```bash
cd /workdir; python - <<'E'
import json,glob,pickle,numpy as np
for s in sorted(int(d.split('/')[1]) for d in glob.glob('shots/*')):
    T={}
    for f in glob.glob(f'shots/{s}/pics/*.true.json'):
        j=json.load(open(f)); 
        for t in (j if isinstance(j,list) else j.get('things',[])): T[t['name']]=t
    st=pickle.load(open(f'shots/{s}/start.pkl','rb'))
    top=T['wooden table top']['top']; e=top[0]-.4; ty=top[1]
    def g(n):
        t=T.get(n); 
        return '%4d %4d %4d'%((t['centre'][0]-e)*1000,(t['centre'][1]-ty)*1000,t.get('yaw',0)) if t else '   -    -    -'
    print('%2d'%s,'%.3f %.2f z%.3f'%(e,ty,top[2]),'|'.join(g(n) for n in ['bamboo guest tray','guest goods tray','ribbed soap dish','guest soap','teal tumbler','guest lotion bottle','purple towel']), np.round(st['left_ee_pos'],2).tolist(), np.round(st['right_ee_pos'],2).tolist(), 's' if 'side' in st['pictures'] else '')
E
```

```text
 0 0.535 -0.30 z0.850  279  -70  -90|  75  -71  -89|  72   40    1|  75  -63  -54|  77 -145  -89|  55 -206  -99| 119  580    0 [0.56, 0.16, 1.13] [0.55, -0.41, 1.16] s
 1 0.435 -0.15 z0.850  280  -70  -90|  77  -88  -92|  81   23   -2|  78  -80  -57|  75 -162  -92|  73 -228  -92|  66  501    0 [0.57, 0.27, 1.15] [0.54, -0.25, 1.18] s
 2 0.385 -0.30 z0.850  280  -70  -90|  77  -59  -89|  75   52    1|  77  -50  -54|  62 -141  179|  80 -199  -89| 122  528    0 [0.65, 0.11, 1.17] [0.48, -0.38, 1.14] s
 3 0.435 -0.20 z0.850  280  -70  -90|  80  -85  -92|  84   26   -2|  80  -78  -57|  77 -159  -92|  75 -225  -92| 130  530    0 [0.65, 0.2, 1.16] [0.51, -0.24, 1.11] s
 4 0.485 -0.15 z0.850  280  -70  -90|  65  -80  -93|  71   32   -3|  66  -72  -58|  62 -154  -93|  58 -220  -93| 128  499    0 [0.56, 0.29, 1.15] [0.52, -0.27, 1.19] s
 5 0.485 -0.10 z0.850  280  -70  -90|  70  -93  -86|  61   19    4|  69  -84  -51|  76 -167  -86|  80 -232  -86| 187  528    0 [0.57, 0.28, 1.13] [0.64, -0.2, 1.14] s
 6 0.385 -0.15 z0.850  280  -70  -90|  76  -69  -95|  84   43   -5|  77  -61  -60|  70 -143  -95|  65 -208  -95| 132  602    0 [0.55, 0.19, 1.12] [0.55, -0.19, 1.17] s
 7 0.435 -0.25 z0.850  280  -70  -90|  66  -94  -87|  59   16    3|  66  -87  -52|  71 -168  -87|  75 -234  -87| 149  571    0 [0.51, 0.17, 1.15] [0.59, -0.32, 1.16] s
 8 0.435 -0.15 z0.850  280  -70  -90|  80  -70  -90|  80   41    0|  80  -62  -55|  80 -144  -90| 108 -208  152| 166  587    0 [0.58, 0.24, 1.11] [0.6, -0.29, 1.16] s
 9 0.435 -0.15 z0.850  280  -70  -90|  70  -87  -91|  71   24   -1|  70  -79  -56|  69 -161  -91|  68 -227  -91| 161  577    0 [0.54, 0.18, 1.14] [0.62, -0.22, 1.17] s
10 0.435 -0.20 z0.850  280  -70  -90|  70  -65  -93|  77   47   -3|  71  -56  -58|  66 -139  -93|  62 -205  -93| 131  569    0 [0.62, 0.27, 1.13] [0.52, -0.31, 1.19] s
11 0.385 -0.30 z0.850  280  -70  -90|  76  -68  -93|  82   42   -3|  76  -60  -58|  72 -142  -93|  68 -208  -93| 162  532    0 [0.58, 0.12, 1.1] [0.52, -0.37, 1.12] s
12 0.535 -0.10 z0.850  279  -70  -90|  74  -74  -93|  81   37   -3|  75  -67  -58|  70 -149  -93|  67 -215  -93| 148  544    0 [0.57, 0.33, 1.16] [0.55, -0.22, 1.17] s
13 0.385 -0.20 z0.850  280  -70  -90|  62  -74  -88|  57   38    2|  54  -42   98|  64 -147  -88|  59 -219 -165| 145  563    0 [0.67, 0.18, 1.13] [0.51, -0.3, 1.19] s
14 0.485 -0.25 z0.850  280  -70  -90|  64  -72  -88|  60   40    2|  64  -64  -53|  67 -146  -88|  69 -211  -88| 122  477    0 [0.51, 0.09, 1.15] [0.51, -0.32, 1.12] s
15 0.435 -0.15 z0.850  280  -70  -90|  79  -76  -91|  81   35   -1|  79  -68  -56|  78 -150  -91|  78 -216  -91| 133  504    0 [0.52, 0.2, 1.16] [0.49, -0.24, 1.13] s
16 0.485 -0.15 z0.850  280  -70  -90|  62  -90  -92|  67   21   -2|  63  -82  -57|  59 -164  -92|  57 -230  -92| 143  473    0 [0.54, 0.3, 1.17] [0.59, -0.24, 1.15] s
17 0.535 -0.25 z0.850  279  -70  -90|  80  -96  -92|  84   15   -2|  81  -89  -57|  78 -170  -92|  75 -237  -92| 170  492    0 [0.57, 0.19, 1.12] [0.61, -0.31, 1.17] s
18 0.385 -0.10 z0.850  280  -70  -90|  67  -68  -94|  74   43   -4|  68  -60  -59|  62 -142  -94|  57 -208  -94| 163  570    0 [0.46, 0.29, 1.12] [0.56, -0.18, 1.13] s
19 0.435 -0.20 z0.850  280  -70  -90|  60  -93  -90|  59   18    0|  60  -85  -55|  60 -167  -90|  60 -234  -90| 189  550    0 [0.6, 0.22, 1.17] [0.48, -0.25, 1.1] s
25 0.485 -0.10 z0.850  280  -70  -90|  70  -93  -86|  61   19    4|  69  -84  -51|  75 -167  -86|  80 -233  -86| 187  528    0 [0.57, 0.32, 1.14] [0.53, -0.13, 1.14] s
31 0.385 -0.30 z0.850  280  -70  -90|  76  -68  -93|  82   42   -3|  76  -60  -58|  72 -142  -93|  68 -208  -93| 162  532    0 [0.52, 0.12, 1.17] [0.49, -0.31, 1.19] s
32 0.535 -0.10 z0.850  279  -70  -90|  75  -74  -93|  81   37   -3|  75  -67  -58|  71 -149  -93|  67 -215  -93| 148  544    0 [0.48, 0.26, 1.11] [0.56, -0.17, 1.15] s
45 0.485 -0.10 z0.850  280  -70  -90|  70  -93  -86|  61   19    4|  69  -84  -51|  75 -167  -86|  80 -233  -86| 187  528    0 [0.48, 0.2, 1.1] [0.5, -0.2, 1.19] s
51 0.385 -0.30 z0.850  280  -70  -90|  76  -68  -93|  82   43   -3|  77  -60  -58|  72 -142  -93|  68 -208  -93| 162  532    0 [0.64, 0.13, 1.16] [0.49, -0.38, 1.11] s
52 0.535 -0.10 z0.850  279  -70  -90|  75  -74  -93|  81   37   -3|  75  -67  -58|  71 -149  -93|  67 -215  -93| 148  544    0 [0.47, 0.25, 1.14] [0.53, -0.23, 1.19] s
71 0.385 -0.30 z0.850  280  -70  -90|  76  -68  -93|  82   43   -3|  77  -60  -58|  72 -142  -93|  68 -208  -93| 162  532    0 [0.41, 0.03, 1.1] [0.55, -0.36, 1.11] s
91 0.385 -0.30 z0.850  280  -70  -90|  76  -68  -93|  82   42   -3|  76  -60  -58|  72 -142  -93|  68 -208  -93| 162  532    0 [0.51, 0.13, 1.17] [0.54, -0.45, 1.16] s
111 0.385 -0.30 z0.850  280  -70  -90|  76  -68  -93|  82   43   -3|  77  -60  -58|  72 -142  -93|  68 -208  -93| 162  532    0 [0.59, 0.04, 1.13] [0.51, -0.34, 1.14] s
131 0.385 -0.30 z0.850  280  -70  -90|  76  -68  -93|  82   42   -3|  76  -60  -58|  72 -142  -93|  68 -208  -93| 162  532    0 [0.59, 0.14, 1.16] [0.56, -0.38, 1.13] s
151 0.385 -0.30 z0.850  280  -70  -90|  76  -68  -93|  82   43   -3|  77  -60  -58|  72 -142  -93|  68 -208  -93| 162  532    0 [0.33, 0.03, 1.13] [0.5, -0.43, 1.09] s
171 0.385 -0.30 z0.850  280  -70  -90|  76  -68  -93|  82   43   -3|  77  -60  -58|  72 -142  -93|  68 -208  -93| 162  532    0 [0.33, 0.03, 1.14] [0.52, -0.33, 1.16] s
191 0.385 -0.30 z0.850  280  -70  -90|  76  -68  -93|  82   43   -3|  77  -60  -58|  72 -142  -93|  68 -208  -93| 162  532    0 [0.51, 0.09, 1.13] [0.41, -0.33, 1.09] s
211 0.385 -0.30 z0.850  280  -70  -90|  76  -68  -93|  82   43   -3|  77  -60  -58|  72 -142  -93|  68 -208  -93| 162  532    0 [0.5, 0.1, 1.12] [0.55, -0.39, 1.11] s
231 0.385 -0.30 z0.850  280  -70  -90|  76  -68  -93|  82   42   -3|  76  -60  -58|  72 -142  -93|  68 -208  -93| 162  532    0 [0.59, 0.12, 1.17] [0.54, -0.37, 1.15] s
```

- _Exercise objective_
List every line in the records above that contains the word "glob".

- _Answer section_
import json,glob,pickle,numpy as np
for s in sorted(int(d.split('/')[1]) for d in glob.glob('shots/*')):
    for f in glob.glob(f'shots/{s}/pics/*.true.json'):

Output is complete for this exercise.